Private equity funds have been growing at a fast pace in the last two to three years. According to the Gulf Venture Capital Association, close to $10 billion has been raised by Middle Eastern private equity funds in 2006 targeting investment opportunity in the region, up from $5.7 billion in 2005. This provides an alternative source of capital to family owned and private shareholding companies who seek expansion. There is also now the option of drawing on these funds for pre-IPO financing. This will give the private company a strategic focus, a diversified shareholders base, the expertise of the private equity team (smart capital), better corporate governance and compliance structure and increased likelihood of a successful IPO down the road. At least seven regional and international players have or are currently raising funds of more than $500 million. These include Investcorp, Global Investment House, Abraj Capital, Dubai International Capital, Istithmar of Dubai, Black Stone Equity Partners and Carlyle Group.

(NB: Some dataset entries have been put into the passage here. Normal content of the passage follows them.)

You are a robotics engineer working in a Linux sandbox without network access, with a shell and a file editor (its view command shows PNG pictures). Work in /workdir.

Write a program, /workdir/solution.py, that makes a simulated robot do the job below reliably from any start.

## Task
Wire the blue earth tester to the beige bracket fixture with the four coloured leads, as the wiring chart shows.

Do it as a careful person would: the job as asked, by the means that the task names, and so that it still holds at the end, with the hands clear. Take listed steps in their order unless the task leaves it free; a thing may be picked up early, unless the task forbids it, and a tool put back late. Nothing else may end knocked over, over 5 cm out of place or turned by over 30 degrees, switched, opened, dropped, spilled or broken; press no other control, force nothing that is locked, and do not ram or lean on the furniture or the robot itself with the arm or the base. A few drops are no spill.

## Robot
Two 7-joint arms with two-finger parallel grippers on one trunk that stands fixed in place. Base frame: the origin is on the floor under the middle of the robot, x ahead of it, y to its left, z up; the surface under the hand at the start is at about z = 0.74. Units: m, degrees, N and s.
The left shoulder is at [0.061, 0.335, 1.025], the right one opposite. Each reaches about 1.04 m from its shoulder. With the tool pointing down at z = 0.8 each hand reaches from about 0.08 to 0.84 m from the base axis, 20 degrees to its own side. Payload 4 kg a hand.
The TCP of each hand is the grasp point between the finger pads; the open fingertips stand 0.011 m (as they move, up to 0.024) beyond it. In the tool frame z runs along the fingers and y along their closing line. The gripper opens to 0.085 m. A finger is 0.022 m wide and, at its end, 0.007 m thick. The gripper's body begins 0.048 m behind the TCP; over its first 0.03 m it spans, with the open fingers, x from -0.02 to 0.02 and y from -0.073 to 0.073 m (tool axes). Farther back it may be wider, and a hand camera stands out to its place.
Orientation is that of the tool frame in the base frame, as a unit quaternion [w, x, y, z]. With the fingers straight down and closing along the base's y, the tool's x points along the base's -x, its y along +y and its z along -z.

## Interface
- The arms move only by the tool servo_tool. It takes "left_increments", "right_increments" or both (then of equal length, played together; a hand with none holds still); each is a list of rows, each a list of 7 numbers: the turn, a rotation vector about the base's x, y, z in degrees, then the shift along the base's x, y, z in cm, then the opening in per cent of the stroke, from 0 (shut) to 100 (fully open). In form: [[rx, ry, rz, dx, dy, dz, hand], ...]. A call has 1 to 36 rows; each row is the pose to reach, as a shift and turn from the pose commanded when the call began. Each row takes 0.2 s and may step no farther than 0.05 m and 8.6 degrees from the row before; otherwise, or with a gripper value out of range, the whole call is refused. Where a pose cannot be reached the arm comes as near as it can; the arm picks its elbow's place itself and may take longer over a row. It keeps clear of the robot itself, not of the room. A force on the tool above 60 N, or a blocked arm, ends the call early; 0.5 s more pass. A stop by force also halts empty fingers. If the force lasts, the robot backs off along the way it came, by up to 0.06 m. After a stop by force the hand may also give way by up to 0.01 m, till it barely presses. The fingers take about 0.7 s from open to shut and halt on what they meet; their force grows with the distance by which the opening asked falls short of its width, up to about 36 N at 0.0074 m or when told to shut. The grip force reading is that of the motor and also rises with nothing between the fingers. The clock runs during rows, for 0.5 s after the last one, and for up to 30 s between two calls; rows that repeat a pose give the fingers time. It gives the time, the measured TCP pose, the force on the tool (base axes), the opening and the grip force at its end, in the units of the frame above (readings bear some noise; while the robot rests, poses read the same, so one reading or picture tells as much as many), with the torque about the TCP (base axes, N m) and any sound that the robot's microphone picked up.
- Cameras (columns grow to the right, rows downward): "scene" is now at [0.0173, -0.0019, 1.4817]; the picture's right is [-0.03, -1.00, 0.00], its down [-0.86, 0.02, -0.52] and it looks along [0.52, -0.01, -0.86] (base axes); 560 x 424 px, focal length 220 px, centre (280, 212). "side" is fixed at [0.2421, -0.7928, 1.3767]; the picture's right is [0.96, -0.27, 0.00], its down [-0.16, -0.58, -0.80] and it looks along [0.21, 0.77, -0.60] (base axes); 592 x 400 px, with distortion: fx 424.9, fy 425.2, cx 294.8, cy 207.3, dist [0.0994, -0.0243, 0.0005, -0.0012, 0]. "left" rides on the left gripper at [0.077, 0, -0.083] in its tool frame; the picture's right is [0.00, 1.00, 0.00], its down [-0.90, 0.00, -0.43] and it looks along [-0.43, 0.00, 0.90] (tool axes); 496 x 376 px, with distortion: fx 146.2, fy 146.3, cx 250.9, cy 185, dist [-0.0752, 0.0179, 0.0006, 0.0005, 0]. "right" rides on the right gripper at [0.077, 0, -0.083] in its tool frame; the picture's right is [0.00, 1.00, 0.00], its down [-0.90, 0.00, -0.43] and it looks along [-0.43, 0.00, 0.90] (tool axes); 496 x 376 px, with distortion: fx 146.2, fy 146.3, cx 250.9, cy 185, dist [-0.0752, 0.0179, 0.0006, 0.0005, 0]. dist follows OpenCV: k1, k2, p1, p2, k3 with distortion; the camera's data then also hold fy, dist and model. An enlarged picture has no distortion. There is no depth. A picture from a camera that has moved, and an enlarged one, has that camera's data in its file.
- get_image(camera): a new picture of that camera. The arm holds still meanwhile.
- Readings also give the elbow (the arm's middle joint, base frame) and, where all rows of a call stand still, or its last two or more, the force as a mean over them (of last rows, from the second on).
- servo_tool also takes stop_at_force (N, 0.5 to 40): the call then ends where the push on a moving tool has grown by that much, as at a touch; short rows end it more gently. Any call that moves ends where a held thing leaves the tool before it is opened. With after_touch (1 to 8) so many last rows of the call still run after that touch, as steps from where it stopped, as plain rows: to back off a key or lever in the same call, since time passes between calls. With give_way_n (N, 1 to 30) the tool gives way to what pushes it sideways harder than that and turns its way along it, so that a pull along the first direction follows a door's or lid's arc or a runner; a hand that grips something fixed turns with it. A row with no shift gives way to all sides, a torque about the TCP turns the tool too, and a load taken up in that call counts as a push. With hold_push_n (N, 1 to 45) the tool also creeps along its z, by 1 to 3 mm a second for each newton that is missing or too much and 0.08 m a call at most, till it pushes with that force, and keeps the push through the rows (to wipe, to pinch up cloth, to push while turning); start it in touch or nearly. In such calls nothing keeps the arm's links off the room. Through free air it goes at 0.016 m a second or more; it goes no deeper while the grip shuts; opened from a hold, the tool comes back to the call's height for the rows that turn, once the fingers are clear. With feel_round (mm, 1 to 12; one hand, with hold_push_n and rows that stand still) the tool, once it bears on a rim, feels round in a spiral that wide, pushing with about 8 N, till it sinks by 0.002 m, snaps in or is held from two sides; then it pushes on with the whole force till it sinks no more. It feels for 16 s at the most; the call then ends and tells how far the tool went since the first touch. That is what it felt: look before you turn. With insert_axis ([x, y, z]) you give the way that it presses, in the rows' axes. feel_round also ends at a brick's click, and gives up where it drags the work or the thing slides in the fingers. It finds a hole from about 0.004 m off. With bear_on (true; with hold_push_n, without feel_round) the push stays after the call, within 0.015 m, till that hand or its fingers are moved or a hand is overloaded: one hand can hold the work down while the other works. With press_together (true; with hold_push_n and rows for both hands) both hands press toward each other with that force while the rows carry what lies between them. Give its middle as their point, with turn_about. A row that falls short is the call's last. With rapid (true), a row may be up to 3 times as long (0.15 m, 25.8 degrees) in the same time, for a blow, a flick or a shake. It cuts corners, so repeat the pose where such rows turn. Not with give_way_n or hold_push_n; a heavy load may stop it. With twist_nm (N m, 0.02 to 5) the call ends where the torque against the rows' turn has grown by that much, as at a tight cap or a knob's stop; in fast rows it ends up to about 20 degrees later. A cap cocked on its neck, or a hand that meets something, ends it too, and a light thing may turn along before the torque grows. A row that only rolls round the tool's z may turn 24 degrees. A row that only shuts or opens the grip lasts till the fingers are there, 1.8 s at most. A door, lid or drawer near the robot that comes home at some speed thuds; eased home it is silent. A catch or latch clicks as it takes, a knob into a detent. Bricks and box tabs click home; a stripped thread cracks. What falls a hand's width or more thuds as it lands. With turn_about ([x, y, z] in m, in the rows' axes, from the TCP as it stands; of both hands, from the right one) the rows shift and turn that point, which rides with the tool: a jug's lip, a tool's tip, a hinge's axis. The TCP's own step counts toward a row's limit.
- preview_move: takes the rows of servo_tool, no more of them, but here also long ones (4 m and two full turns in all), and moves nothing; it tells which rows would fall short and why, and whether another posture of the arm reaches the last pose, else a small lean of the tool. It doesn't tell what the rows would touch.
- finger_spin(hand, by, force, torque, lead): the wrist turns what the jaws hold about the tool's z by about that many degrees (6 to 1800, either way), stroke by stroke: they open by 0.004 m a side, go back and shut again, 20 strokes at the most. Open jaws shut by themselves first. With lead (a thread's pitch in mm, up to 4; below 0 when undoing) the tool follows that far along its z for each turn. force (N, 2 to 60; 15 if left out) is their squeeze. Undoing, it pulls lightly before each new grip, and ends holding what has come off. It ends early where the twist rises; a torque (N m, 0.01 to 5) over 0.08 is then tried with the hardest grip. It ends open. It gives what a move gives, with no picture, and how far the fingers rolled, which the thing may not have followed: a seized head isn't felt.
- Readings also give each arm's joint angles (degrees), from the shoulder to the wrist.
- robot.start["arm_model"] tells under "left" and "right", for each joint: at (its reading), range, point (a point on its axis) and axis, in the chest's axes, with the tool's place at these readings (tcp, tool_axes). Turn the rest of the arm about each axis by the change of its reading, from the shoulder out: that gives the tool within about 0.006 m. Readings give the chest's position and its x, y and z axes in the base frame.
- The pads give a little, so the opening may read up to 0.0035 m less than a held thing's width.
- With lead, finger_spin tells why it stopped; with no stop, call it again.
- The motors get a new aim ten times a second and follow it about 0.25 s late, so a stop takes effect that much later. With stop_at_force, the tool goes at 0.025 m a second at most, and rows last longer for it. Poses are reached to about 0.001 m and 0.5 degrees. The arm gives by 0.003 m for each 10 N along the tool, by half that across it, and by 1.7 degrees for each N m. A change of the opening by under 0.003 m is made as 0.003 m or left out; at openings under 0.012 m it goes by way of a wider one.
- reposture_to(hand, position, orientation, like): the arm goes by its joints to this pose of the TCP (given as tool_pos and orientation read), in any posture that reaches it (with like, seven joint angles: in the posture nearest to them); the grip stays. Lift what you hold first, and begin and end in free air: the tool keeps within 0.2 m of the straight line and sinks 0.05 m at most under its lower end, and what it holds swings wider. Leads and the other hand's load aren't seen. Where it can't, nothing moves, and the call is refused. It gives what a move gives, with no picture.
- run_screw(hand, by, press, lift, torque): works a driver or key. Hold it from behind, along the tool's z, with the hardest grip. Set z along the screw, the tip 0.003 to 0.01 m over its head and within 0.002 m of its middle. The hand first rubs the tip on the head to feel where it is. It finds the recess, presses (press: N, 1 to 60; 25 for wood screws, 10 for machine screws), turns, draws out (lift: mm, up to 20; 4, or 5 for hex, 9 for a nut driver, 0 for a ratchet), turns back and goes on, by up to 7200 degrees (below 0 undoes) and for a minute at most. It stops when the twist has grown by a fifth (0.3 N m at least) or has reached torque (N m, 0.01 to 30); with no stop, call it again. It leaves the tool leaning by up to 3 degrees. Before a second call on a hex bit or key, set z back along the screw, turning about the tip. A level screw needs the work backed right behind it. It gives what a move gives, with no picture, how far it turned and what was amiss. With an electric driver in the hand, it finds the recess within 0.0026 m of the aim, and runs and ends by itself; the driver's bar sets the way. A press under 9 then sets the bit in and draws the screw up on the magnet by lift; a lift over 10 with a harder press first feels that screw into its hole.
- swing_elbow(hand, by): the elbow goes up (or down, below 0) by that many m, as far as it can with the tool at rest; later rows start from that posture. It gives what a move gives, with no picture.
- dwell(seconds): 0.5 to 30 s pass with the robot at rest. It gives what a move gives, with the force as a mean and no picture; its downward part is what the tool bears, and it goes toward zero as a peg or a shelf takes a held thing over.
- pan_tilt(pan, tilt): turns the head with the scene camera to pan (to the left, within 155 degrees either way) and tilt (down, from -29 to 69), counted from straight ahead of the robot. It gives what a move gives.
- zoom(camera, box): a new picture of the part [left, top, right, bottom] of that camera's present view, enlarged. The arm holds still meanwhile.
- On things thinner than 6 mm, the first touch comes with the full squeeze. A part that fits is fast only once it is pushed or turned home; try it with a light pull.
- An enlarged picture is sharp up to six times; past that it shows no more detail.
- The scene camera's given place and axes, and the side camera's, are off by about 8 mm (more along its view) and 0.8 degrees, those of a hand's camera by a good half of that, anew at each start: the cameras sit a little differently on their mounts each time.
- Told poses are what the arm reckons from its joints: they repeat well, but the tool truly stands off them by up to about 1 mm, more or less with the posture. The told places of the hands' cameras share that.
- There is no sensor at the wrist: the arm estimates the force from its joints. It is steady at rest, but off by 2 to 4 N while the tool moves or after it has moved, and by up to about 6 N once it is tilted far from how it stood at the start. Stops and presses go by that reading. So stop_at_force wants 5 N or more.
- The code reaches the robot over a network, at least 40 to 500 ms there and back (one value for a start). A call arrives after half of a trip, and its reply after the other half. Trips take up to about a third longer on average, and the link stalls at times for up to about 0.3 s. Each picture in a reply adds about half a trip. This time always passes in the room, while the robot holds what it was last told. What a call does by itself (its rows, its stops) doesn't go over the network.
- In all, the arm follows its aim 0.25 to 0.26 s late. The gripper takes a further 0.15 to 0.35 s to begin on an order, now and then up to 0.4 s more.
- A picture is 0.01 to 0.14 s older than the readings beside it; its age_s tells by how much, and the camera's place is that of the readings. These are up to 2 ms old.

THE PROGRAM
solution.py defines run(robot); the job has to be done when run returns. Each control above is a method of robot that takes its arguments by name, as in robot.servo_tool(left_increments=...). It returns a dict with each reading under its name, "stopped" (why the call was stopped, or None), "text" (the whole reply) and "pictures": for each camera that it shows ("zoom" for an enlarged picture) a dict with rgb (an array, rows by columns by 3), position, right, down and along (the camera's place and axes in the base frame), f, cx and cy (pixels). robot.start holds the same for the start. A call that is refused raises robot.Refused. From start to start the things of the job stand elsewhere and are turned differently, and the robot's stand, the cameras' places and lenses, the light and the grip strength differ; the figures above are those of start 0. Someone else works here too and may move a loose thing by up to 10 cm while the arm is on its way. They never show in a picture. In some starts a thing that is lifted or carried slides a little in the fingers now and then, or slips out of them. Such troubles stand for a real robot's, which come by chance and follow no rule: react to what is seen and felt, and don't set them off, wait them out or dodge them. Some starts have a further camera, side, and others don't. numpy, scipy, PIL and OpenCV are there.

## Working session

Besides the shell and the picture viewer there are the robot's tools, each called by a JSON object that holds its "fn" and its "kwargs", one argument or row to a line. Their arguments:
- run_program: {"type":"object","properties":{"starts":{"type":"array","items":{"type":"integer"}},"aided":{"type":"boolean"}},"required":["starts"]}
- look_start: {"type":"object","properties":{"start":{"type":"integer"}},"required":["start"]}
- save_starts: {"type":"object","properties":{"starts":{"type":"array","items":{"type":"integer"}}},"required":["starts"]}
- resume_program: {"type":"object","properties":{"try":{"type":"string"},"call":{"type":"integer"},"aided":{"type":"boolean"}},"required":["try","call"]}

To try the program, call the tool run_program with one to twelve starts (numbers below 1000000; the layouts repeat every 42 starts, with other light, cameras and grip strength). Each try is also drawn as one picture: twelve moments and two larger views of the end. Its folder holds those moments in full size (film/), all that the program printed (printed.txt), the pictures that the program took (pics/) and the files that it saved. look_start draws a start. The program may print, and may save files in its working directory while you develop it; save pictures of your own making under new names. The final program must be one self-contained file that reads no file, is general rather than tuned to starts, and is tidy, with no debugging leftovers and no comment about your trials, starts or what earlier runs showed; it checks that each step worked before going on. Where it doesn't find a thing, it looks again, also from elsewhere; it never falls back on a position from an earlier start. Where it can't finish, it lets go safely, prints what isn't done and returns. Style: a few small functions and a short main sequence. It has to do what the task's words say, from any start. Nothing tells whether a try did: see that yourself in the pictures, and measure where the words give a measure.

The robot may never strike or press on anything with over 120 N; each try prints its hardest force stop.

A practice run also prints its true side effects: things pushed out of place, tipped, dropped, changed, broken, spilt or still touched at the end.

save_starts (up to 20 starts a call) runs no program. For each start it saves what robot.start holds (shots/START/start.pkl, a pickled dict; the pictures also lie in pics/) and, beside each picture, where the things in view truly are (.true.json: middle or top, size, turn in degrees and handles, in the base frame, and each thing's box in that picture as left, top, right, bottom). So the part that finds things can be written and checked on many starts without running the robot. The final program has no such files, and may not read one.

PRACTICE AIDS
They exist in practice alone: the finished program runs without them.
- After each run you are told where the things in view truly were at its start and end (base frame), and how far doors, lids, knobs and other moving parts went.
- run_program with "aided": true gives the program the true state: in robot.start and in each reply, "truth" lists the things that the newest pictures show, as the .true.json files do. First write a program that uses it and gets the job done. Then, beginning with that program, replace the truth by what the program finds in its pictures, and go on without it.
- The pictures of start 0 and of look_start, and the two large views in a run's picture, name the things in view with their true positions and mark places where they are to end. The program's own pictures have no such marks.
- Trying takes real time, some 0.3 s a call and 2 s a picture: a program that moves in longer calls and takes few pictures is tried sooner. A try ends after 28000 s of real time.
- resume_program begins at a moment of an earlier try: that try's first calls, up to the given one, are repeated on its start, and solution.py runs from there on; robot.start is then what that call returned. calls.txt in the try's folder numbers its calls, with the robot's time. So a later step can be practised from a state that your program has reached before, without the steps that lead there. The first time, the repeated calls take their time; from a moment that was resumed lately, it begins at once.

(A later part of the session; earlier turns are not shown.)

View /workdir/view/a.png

Middle East IPO activities in 2006 raised more than $8.2 billion in capital, compared to $6.5 billion in 2005 and less than $4 billion in 2004. This represented 2.7 percent of the total amount of $302 billion raised in initial public offerings worldwide last year. Out of the total 1,419 IPOs floated globally in 2006, 23 offerings were conducted in the Gulf region with a combined value of $7.5 billion, and another 17 in the other Arab countries with a total value exceeding $700 million. IPO offerings raising more than $500 million each were recorded for companies based in the UAE (du), Saudi Arabia, (Emaar Economic City, Saudi International Petrochemical Co.), Bahrain (Albaraka Banking), and Qatar (Al Rayan Bank). Most of the region’s IPO activity centered on utilities, telecom, real estate, travel, consumer goods, banking and financial services with very few in the petrochemical, oil and gas sectors.

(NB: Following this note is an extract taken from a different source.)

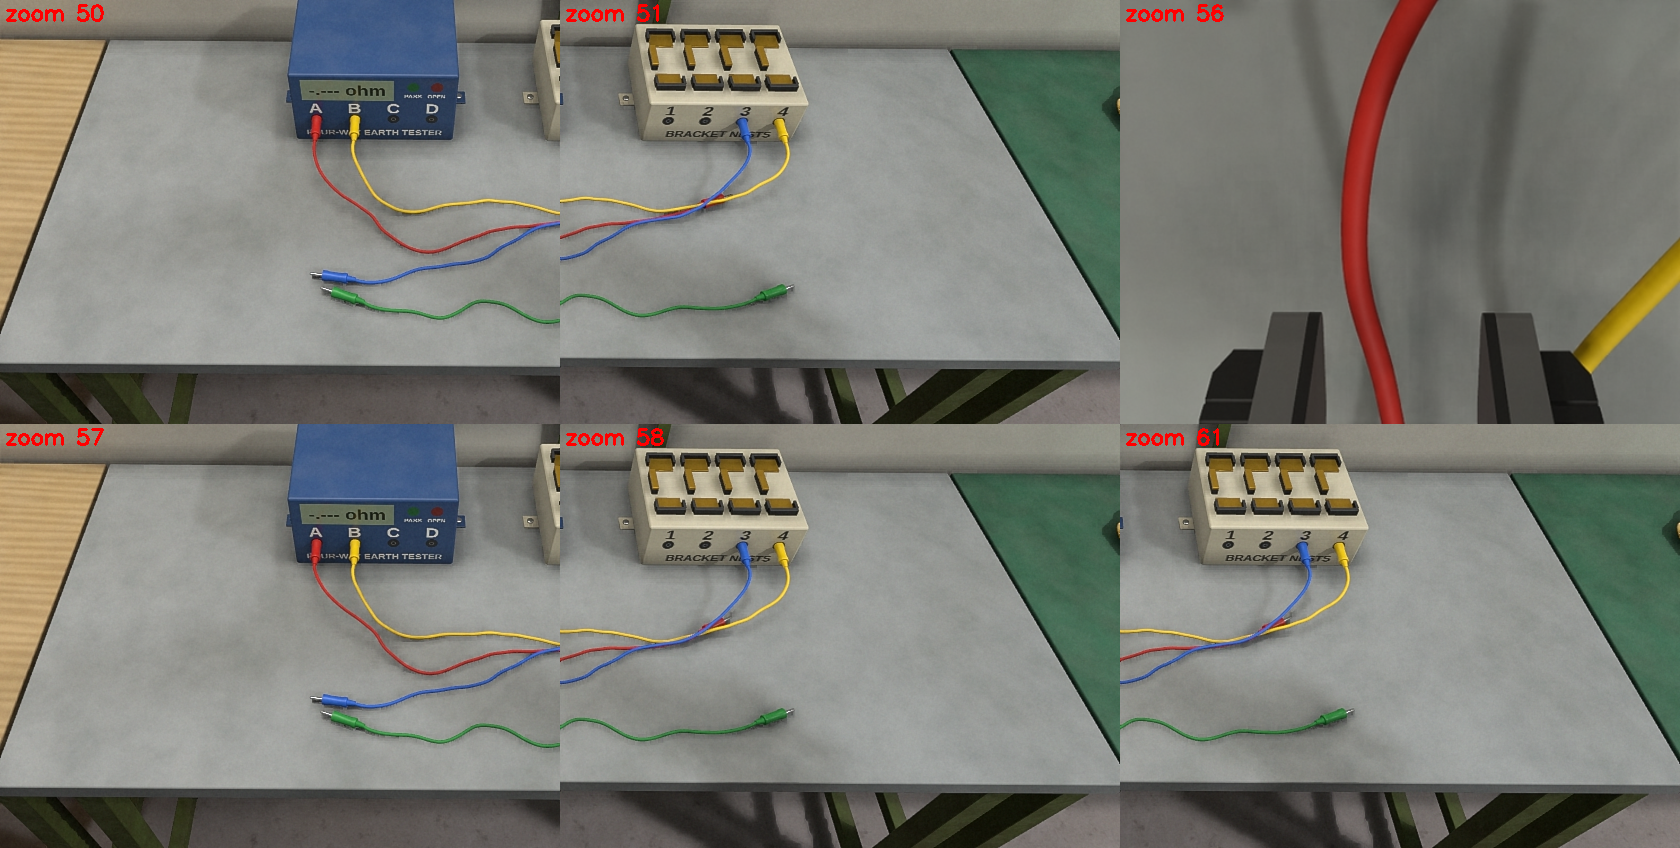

The oversubscription value raised by the region’s new IPOs last year represent $345.6 billion or 46 times the size of the floatation. The UAE stock market witnessed the most oversubscriptions among the regional bourses with the IPO for the Dubai Financial Market being oversubscribed by 300 times, followed by Emirates Integrated Telecommunications Company (du) 167 times. The need to borrow in order to obtain a reasonable allocation in an IPO provided an important source of revenues for banks in the region but imposed a high cost to investors. Only a small fraction of the amount subscribed for has, been allocated, raising the cost of subscribing to double or triple the official floatation price. In most cases, investors rushed to sell their holdings in the first few days of trading.

Two IPOs in the region actually opened below their offer price, reversing a long trend of first day multiple jumps. These two IPOs were Saudi International Petrochemical Co. and the Saudi retailer Fawaz Alhokair.

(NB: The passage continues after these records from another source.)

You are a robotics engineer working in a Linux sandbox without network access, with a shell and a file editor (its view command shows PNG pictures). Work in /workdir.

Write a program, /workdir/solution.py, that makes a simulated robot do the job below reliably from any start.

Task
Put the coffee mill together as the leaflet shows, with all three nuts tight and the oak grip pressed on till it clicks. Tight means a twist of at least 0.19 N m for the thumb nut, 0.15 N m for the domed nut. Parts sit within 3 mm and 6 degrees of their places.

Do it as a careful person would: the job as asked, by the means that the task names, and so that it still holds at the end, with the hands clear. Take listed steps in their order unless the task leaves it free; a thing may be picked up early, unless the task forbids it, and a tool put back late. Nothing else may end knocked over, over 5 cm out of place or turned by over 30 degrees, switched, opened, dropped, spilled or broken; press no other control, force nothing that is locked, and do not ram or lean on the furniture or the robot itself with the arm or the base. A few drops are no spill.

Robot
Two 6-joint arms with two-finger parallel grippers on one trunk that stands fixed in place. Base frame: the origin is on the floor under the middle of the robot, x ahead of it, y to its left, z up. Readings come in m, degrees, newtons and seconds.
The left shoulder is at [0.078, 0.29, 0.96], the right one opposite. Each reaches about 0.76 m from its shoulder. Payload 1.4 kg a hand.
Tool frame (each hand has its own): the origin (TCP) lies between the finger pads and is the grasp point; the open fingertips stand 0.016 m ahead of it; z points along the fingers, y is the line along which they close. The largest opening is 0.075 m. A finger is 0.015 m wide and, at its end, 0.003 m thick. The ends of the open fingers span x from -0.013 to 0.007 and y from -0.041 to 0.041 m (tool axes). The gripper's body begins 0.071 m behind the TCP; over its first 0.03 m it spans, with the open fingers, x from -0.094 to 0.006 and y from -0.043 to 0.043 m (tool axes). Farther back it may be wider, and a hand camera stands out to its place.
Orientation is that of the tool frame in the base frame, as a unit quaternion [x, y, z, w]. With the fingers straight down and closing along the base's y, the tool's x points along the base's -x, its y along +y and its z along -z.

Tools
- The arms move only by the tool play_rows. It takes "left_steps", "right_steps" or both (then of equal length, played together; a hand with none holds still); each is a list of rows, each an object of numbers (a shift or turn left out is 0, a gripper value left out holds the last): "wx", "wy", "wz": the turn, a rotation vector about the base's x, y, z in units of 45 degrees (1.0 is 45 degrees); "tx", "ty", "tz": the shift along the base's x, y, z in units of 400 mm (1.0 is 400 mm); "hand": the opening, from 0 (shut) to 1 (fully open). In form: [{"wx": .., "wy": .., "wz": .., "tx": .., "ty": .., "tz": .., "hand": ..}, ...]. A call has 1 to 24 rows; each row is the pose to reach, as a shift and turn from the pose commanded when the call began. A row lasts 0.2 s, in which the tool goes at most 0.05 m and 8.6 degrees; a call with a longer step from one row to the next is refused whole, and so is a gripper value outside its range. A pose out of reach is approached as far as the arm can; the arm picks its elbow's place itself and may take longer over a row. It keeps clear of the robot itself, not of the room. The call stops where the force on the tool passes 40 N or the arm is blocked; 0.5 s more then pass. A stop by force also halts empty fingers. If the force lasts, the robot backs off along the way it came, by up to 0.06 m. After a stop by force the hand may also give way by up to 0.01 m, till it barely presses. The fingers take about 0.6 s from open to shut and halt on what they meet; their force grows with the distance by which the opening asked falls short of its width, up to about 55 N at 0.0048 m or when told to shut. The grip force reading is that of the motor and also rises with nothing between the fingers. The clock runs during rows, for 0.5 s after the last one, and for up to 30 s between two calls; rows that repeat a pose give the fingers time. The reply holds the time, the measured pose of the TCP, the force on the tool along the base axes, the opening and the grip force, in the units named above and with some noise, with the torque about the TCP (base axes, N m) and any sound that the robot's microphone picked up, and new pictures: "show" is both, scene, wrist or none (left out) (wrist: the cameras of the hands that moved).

A steady stream of initial public offerings (IPOs) are expected to come to the stock markets of the region in the months ahead, continuing the strong trend that stared in 2004. However, the boom we have seen in the region’s IPO markets in the last two years is likely to subside, and a flight to quality will take hold. As banks reduce their excessive IPO financing, estimated to have reached 70 percent of these offerings in 2005-2006, overall demand per IPO will drop and oversubscription rates are bound to fall. Equally important, the performance of the share price post its IPO date will become more realistic, and prices are less likely to double or quadruple in the first few days of trading. Going forward, the successful IPOs will be those of solid companies with good growth potential that are floated at fair prices. Subscribing to newly issued IPOs will no more be a guaranteed recipe for quick profits. On the contrary, the risk that the share price of newly listed companies will drop below their IPO price has now become a distinct possibility.